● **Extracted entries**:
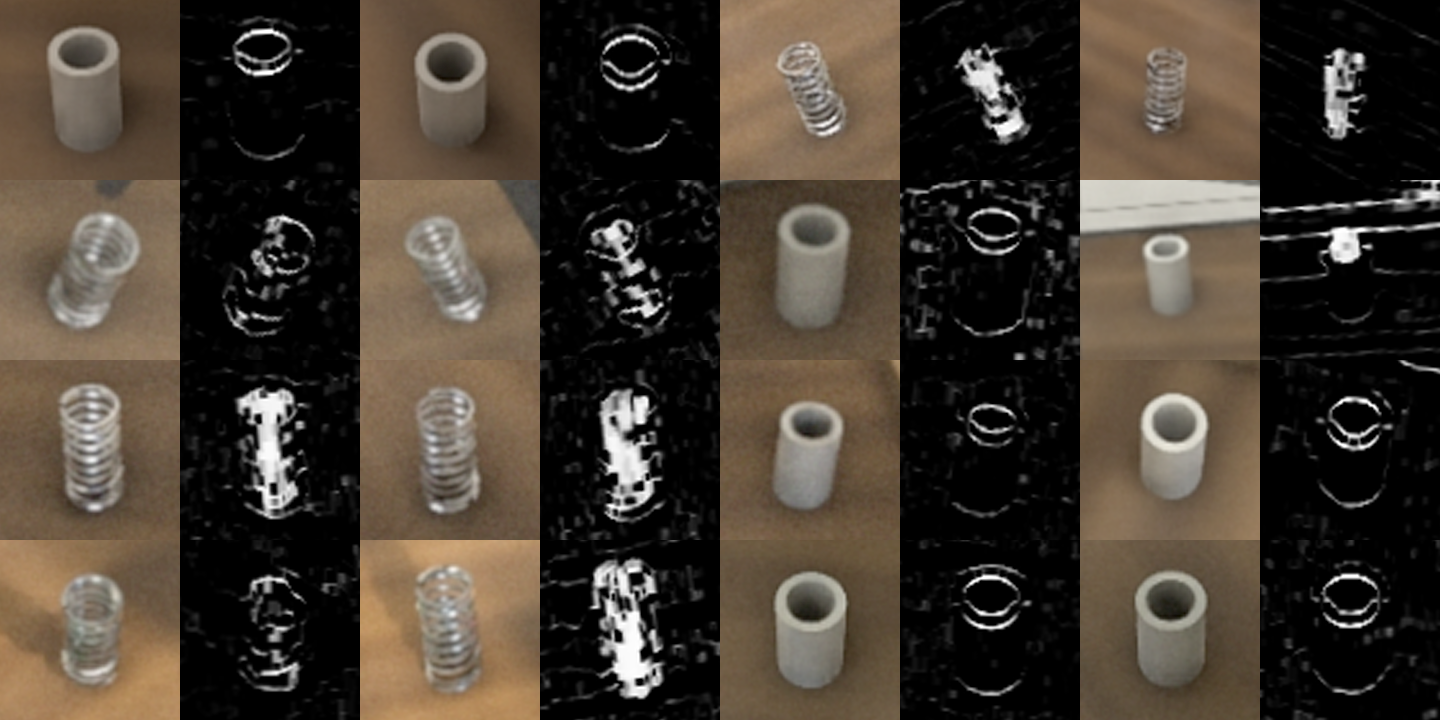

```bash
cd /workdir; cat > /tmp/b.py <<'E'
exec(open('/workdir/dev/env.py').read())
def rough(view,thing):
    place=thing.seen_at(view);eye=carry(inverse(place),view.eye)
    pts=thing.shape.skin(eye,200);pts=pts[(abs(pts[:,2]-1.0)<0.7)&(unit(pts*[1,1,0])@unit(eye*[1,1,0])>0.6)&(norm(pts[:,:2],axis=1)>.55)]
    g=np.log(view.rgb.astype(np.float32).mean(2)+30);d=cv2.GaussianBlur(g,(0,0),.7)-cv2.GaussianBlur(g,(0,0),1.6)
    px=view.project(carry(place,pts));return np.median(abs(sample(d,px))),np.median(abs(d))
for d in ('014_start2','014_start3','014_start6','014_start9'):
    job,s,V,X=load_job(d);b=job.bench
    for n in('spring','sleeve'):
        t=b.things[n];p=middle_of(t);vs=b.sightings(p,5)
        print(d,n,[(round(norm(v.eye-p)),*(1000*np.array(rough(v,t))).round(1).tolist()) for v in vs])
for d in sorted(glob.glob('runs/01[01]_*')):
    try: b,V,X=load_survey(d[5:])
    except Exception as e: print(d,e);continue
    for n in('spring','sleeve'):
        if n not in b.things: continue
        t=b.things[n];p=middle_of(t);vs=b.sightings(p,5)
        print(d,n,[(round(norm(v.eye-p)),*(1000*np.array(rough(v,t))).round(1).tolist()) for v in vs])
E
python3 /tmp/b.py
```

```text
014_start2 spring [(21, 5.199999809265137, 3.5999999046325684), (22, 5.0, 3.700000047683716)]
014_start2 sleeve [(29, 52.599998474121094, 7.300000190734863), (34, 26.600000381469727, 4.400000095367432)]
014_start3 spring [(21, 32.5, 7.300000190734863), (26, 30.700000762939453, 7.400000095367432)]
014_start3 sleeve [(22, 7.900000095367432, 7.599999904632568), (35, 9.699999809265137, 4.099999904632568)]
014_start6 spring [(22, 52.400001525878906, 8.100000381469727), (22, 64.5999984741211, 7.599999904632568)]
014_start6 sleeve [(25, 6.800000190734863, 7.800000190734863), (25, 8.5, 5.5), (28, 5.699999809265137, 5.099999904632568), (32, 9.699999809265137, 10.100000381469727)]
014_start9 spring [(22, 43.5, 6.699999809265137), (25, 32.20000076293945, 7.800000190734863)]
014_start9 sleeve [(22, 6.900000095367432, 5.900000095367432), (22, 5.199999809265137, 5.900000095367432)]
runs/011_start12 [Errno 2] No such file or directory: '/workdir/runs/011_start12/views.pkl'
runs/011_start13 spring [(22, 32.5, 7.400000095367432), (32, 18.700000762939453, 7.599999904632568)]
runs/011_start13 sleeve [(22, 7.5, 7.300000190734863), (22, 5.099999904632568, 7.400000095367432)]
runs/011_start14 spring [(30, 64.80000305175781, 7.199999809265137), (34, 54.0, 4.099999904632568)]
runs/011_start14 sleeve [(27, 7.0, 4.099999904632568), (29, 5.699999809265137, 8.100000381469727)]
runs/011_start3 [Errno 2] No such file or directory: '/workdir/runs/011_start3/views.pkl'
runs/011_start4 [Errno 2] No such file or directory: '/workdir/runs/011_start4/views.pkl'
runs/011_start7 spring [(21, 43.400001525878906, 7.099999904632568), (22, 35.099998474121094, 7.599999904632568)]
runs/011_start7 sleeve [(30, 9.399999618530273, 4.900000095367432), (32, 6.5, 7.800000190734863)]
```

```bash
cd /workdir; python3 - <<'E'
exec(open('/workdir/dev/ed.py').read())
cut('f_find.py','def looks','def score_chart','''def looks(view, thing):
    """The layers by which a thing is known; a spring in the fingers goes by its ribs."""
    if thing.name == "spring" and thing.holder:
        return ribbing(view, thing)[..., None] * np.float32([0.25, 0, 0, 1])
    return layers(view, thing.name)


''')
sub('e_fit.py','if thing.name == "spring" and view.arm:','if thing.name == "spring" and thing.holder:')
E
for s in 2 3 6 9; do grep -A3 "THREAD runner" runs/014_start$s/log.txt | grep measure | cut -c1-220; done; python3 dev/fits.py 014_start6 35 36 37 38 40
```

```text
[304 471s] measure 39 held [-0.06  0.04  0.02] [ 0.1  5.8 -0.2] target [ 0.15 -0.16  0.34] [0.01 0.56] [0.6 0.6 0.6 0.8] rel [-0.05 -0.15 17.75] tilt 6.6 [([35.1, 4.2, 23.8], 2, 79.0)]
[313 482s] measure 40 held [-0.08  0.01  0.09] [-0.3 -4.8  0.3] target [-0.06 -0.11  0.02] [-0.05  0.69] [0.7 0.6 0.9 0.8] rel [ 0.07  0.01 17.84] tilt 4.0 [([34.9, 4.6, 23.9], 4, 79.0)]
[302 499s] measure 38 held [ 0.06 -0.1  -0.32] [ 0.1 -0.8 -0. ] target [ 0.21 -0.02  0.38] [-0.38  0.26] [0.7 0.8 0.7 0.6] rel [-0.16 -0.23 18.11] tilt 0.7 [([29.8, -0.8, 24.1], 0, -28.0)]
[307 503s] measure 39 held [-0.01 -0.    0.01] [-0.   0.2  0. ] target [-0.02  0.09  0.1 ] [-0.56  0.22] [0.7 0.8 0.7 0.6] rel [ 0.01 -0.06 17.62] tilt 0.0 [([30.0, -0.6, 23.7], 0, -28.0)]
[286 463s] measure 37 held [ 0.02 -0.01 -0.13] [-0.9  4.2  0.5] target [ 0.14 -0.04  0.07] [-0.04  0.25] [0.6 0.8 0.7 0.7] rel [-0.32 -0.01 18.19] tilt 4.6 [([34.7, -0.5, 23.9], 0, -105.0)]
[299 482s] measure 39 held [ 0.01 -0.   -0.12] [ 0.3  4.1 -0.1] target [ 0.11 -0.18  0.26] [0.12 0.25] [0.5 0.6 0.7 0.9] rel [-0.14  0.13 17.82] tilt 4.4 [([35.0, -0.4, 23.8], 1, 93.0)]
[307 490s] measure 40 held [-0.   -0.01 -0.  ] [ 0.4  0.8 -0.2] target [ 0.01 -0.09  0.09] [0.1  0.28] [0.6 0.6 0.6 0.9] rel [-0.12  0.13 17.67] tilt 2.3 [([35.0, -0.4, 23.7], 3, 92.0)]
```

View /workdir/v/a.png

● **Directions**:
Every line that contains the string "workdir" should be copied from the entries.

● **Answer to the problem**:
cd /workdir; cat > /tmp/b.py <<'E'
exec(open('/workdir/dev/env.py').read())
runs/011_start12 [Errno 2] No such file or directory: '/workdir/runs/011_start12/views.pkl'
runs/011_start3 [Errno 2] No such file or directory: '/workdir/runs/011_start3/views.pkl'
runs/011_start4 [Errno 2] No such file or directory: '/workdir/runs/011_start4/views.pkl'
cd /workdir; python3 - <<'E'
exec(open('/workdir/dev/ed.py').read())
View /workdir/v/a.png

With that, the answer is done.